Ovviamente la diffusione di uno stesso tool di sviluppo in una catena di aziende comporta un’esposizione dell’ambiente, del codice, dei segreti e della rete attraverso i singoli strumenti e ciascuno dei loro plug-in. Viviamo un’epoca nella quale gli attacchi informatici, sia esterni sia interni, sono più organizzati della maggior parte delle aziende, organizzazioni o infrastrutture che ne diventano vittime. Anche la pipeline CI/CD, quando non correttamente sviluppata, può avere una sua parte di responsabilità nell’infiltrazione di agenti malevoli.

Per evitare che ciò accada, l’approccio DevOps non è sufficiente. Esperti di security devono osservare da vicino le dipendenze della pipeline per identificare e rispondere alle vulnerabilità e agli attacchi contro tali servizi e strumenti aggiuntivi.

Ogni volta che un nuovo servizio viene collegato alla pipeline, questi servizi devono essere controllati e monitorati costantemente per rilevare eventuali vulnerabilità o attività sospette.
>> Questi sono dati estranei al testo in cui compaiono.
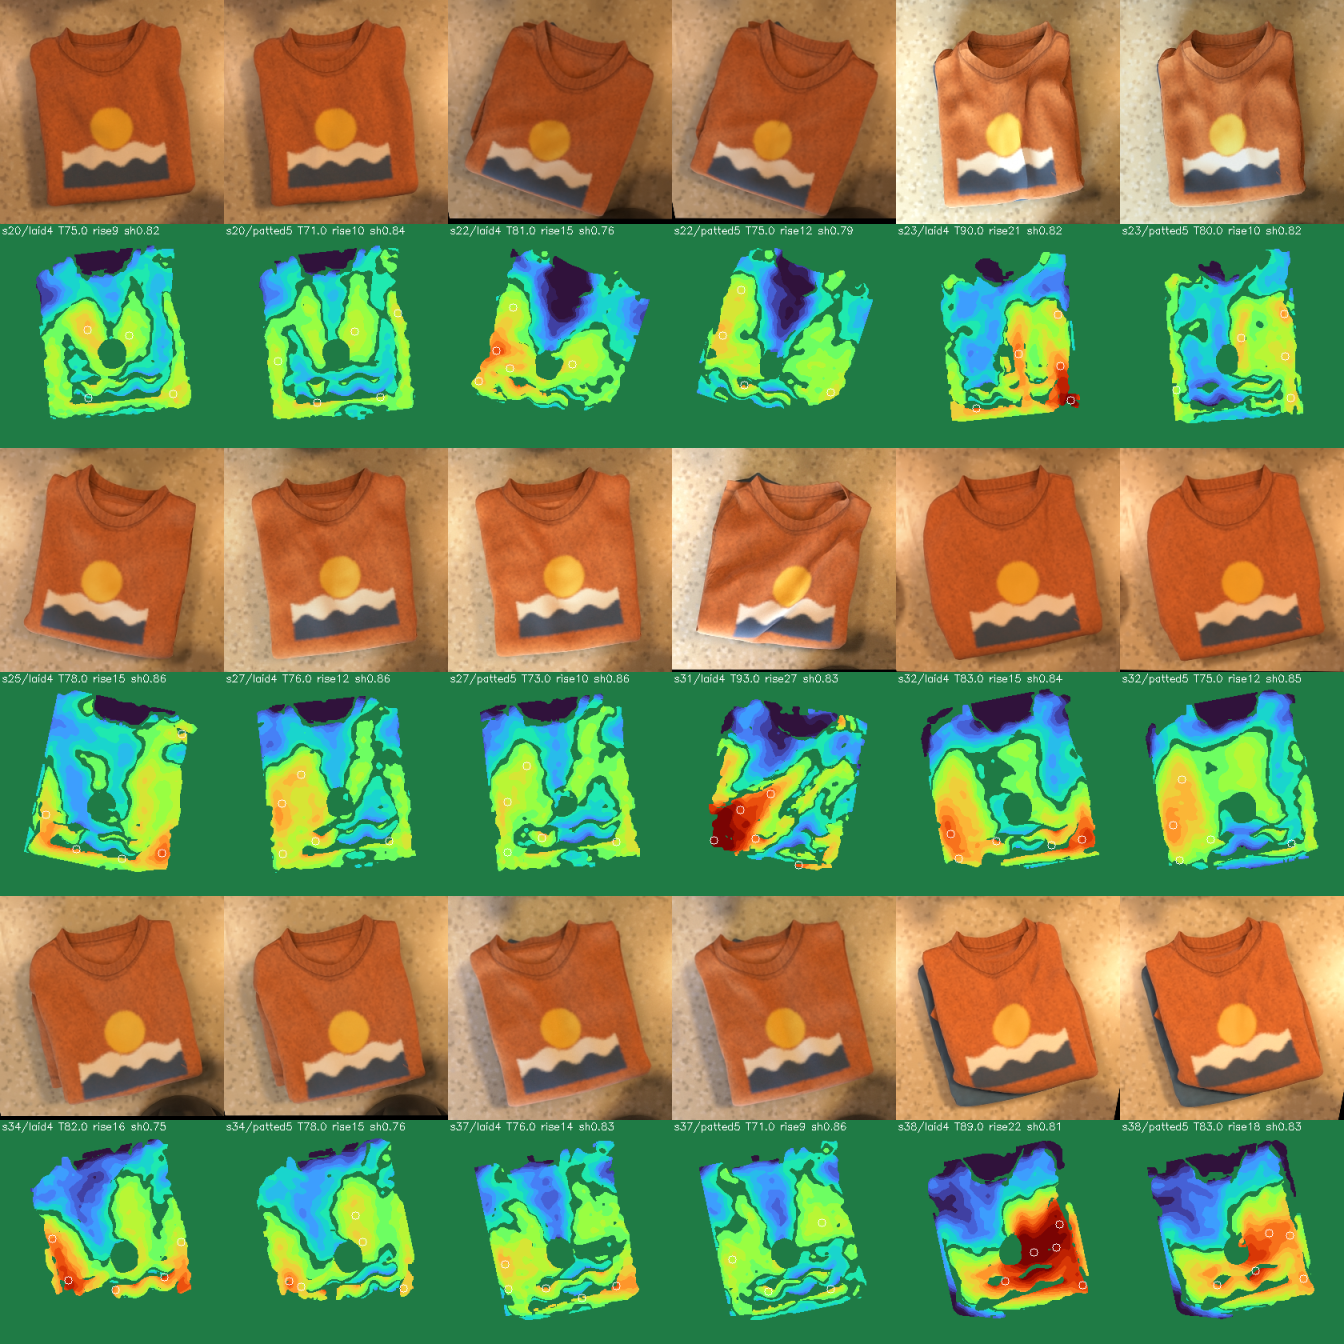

Qualsiasi sospetto dovrebbe attivare automaticamente un avviso alle parti interessate appropriate che devono verificare l’integrità del servizio e garantire che non vi siano rischi ad esso associati.

È spesso consigliabile portare queste competenze all’interno dei team di sviluppo, portando l’azienda verso una cultura SecOps o DevSecOps.